MMEditing supports multiple tasks, each of which has different settings. Fortunately, their customization is similar. Here, we use a super-resolution model, BasicVSR, as an example in this tutorial. You will be able to define your model based on your own needs after this tutorial.

We first need to create BasicVSR in mmedit/models/restorers/basicvsr.py .
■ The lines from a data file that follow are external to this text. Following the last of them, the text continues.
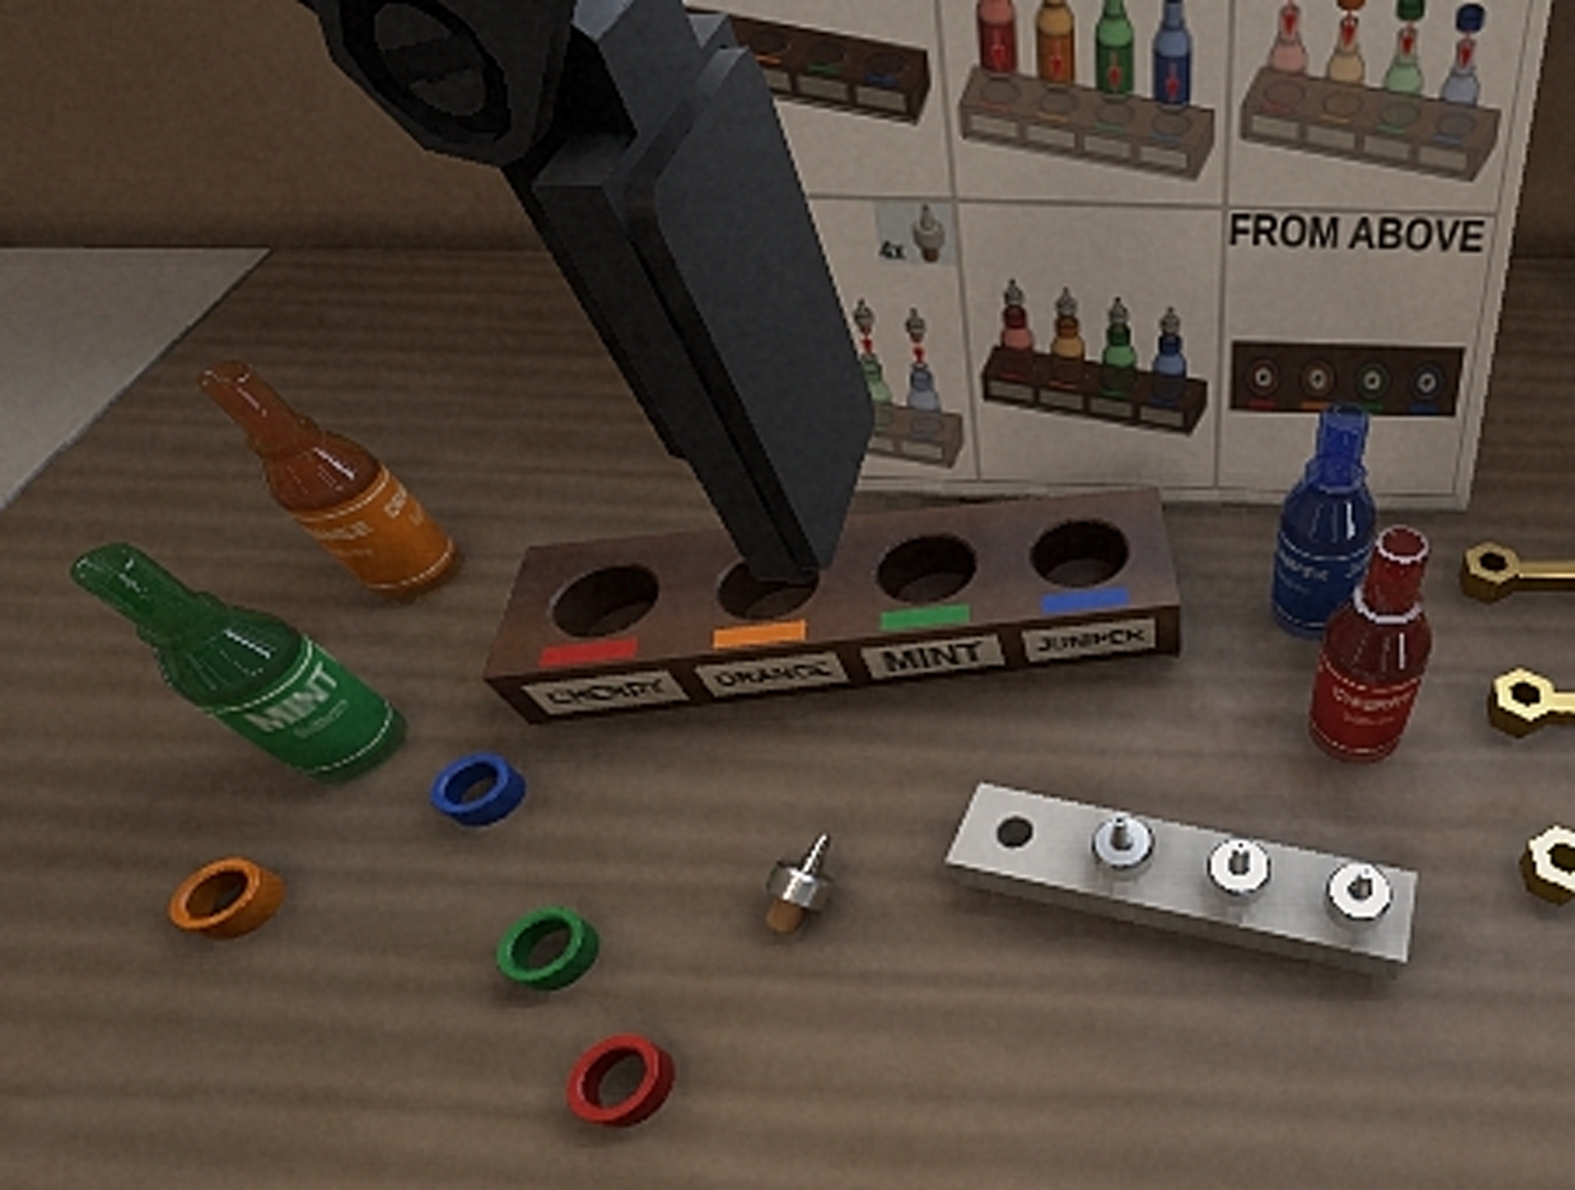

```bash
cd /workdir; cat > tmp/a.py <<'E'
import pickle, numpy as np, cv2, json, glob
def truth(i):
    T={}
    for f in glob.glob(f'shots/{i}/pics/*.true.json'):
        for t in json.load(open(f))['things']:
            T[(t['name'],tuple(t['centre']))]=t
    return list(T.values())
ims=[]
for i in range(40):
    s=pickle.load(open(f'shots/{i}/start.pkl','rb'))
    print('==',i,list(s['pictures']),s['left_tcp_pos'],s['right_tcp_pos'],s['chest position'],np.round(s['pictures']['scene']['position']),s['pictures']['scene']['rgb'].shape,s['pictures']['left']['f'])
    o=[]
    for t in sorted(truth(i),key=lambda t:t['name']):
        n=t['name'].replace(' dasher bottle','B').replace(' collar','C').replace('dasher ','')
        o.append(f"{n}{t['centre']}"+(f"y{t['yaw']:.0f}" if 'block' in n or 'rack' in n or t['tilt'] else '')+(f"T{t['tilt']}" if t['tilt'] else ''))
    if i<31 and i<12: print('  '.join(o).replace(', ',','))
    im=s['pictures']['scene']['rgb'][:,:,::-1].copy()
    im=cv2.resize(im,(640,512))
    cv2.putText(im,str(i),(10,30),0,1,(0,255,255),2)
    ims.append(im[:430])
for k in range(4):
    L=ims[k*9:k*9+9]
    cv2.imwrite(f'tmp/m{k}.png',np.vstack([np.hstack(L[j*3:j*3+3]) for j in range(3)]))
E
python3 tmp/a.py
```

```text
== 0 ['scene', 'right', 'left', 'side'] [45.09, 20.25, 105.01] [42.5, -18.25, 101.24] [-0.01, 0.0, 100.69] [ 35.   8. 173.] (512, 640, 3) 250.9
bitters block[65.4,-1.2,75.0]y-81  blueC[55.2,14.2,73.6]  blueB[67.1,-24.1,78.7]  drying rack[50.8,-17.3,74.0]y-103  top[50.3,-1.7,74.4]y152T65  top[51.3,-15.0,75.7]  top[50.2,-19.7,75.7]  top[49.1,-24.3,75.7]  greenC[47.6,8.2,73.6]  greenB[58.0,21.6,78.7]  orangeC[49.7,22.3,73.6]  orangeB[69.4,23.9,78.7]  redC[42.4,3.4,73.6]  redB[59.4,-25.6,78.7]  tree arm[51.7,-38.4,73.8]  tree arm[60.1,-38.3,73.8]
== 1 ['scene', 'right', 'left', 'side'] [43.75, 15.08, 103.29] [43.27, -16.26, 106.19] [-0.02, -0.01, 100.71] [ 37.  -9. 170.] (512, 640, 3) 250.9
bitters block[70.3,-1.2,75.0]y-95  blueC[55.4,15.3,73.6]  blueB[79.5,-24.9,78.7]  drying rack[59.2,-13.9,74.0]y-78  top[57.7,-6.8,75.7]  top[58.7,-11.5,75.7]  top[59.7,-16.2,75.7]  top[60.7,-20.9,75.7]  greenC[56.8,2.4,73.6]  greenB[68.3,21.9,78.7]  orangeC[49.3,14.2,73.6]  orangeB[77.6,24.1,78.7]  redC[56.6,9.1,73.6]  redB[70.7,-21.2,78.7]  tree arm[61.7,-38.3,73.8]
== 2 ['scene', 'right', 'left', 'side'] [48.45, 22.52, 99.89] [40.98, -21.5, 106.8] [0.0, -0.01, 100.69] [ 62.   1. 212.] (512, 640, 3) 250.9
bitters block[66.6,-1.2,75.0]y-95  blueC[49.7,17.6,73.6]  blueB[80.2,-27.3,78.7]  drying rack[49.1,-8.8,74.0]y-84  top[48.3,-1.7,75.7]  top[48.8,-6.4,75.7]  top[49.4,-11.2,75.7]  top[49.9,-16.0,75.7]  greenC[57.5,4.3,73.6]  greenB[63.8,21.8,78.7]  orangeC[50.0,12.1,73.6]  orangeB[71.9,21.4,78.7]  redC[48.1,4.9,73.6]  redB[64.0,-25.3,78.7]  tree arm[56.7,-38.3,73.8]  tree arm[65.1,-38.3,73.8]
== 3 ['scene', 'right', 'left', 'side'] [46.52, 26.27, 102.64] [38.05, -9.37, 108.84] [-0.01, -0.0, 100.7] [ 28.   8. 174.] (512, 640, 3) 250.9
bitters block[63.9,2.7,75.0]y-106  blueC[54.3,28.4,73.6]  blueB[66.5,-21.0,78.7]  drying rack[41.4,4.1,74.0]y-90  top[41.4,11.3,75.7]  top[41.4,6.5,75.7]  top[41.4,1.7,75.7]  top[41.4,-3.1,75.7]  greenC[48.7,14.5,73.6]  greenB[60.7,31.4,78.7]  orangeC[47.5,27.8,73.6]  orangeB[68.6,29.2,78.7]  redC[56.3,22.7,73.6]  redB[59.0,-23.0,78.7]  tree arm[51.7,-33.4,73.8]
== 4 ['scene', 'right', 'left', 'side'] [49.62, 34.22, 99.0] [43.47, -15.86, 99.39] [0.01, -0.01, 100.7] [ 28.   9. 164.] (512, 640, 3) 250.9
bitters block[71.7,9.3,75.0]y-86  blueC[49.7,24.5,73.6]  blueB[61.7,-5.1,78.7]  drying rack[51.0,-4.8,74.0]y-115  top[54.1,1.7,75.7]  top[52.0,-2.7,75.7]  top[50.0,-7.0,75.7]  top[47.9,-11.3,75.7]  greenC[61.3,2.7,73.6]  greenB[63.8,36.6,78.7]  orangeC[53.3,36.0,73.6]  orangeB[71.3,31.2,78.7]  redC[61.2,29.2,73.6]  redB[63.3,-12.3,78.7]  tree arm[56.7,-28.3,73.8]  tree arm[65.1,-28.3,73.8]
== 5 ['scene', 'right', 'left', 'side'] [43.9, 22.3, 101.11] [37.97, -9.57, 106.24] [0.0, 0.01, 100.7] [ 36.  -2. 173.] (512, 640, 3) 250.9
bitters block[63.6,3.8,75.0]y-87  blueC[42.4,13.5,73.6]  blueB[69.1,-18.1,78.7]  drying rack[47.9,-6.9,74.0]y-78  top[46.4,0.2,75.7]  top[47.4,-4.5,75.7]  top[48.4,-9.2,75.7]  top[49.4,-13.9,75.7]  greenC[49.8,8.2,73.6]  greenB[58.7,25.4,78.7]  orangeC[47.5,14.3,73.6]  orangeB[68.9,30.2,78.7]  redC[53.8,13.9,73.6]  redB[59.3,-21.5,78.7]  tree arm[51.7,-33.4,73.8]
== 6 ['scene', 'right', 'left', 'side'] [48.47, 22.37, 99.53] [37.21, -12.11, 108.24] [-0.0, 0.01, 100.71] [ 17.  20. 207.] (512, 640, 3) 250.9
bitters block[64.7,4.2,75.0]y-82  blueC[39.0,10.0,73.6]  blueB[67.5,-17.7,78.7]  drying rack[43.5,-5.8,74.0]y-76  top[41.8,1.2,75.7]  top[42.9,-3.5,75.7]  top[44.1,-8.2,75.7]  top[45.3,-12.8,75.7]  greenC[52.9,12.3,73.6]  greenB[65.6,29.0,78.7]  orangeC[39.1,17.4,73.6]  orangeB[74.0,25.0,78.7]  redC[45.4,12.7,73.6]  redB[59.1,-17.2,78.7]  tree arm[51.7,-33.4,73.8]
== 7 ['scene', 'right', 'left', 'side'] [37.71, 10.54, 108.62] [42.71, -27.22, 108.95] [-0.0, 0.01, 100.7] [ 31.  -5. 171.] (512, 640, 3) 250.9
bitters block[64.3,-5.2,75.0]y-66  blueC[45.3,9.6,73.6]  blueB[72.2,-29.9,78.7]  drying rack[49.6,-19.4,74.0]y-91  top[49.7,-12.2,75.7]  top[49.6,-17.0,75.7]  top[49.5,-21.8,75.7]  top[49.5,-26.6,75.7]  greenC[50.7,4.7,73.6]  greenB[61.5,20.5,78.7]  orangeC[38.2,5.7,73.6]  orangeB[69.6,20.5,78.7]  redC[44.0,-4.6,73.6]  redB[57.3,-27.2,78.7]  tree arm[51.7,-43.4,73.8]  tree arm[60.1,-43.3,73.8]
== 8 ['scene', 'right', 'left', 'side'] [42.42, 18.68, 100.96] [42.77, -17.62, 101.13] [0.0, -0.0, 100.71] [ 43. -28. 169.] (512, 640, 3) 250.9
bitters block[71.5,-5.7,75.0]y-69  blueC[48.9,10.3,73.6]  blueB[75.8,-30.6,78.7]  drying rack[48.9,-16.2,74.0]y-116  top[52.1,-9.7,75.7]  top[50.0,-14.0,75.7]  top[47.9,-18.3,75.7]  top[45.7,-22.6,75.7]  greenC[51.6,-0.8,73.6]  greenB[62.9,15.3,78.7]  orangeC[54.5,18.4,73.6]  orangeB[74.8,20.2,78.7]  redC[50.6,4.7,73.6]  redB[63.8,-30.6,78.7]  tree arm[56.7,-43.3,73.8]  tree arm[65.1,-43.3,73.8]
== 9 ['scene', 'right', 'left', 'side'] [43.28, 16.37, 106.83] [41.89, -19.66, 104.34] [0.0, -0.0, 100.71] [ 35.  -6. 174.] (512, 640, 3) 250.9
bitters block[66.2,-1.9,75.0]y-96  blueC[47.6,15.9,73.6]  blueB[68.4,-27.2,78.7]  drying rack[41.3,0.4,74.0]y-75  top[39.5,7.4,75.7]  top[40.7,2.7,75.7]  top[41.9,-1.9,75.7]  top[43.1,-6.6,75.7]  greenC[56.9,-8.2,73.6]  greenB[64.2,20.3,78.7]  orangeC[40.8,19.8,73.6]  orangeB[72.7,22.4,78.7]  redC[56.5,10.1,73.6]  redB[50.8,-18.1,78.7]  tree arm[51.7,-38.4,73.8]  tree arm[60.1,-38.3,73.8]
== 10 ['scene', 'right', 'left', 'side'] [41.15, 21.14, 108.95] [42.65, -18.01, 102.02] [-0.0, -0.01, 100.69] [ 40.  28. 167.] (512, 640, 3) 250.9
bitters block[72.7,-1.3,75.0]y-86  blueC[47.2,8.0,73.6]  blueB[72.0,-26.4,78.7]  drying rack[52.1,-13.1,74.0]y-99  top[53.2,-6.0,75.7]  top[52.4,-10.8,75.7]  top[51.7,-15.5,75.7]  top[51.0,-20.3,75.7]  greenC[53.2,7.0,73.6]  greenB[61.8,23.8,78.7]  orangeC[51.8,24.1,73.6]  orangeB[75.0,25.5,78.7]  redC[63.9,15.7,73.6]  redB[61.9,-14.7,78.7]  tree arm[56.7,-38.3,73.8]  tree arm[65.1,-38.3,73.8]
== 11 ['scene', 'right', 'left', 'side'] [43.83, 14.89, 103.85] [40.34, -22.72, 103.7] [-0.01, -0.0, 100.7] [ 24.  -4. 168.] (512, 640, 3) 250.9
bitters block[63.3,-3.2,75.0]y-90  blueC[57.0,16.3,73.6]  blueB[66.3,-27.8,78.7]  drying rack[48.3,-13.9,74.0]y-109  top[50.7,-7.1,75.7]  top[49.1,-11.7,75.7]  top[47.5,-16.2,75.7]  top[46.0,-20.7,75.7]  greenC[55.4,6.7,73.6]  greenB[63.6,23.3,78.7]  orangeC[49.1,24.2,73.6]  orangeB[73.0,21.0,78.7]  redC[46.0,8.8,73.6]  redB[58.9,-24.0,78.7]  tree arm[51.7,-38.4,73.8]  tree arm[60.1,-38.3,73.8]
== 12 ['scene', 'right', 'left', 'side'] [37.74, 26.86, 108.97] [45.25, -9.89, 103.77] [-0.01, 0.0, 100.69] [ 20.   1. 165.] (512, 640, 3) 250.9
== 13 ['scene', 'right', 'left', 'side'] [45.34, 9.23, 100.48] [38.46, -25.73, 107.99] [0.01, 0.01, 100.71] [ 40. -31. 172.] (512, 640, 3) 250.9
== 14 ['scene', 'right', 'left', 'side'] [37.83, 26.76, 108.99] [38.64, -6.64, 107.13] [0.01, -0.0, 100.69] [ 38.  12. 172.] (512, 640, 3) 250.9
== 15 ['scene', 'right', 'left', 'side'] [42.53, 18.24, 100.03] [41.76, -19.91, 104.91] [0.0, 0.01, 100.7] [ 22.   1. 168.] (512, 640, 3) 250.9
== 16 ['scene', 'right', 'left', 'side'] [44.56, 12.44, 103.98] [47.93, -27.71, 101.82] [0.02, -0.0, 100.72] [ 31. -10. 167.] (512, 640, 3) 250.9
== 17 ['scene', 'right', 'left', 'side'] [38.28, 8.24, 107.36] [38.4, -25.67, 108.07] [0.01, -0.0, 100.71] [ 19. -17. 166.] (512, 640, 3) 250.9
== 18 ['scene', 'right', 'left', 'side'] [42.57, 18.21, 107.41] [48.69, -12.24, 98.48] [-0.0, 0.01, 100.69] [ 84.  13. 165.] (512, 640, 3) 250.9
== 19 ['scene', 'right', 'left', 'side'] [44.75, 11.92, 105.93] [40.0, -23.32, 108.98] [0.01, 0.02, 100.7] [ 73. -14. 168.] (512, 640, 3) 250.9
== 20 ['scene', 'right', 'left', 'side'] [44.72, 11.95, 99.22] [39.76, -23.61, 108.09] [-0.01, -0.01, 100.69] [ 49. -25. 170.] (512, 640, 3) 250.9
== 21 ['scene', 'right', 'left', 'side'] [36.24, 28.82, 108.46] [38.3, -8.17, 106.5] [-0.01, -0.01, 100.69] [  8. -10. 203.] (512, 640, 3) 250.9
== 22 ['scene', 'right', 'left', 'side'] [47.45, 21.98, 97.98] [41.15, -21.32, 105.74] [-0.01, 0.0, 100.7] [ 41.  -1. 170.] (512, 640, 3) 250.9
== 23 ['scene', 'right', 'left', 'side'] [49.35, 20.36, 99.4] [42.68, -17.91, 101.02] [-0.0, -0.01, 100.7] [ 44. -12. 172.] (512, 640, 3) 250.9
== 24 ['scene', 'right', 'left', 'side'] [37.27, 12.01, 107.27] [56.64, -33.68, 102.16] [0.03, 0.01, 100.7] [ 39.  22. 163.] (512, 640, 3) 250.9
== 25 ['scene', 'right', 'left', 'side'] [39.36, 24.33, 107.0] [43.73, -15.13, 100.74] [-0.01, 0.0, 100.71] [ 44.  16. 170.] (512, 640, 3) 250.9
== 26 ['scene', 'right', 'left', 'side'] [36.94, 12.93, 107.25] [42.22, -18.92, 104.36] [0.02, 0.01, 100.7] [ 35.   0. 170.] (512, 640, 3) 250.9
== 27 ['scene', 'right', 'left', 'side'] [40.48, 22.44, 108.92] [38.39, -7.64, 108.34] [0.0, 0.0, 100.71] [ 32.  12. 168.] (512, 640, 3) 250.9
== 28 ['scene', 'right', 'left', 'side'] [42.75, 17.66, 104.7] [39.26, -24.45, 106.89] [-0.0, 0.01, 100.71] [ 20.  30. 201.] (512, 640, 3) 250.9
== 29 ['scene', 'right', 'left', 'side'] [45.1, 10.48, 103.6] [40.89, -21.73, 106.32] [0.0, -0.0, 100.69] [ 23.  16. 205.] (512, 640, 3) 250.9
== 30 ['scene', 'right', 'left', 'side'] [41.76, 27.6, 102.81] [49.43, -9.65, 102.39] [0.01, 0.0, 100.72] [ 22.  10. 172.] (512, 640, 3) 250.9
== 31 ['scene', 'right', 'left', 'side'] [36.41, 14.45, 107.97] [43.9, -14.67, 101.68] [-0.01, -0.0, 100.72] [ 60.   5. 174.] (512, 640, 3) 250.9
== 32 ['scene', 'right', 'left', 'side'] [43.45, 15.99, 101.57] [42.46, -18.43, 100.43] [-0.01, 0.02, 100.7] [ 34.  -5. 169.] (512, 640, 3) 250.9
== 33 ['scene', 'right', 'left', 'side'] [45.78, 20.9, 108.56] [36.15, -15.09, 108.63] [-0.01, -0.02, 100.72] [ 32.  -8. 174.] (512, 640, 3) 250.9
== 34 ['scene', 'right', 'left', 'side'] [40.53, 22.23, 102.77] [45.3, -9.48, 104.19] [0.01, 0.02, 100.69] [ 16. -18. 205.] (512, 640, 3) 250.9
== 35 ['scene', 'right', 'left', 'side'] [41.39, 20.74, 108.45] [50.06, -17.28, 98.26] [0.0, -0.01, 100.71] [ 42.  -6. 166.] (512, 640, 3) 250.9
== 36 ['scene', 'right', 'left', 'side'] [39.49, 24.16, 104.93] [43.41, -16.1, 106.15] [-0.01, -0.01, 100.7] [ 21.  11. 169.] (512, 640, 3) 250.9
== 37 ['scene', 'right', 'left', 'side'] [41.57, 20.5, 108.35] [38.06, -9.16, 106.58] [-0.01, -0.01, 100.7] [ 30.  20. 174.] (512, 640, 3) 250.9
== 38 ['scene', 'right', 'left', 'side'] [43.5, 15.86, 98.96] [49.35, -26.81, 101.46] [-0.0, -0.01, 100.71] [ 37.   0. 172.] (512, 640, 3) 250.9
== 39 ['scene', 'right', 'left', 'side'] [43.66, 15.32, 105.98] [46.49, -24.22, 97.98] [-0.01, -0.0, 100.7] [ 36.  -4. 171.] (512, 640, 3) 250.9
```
from ..registry import MODELS
from .basic_restorer import BasicRestorer

@MODELS.register_module()
class BasicVSR(BasicRestorer):

    def __init__(self,
                 generator,
                 pixel_loss,
                 train_cfg=None,
                 test_cfg=None,
                 pretrained=None):
        super().__init__(generator, pixel_loss, train_cfg, test_cfg,
                         pretrained)

        # fix pre-trained networks
        self.fix_iter = train_cfg.get('fix_iter', 0) if train_cfg else 0
        self.is_weight_fixed = False

        # count training steps
        self.register_buffer('step_counter', torch.zeros(1))

Model Argument

The values of these arguments are taken from the configuration file. Let’s have a glance at the model part in the configuration file, you can find the complete config at configs/restorers/basicvsr/basicvsr_reds4.py .

model = dict(
    type='BasicVSR',
    generator=dict(
        type='BasicVSRNet',
        mid_channels=64,
        num_blocks=30,
        spynet_pretrained='https://download.openmmlab.com/mmediting/restorers/'
        'basicvsr/spynet_20210409-c6c1bd09.pth'),
    pixel_loss=dict(type='CharbonnierLoss', loss_weight=1.0, reduction='mean'))
train_cfg = dict(fix_iter=5000)
test_cfg = dict(metrics=['PSNR', 'SSIM'], crop_border=0)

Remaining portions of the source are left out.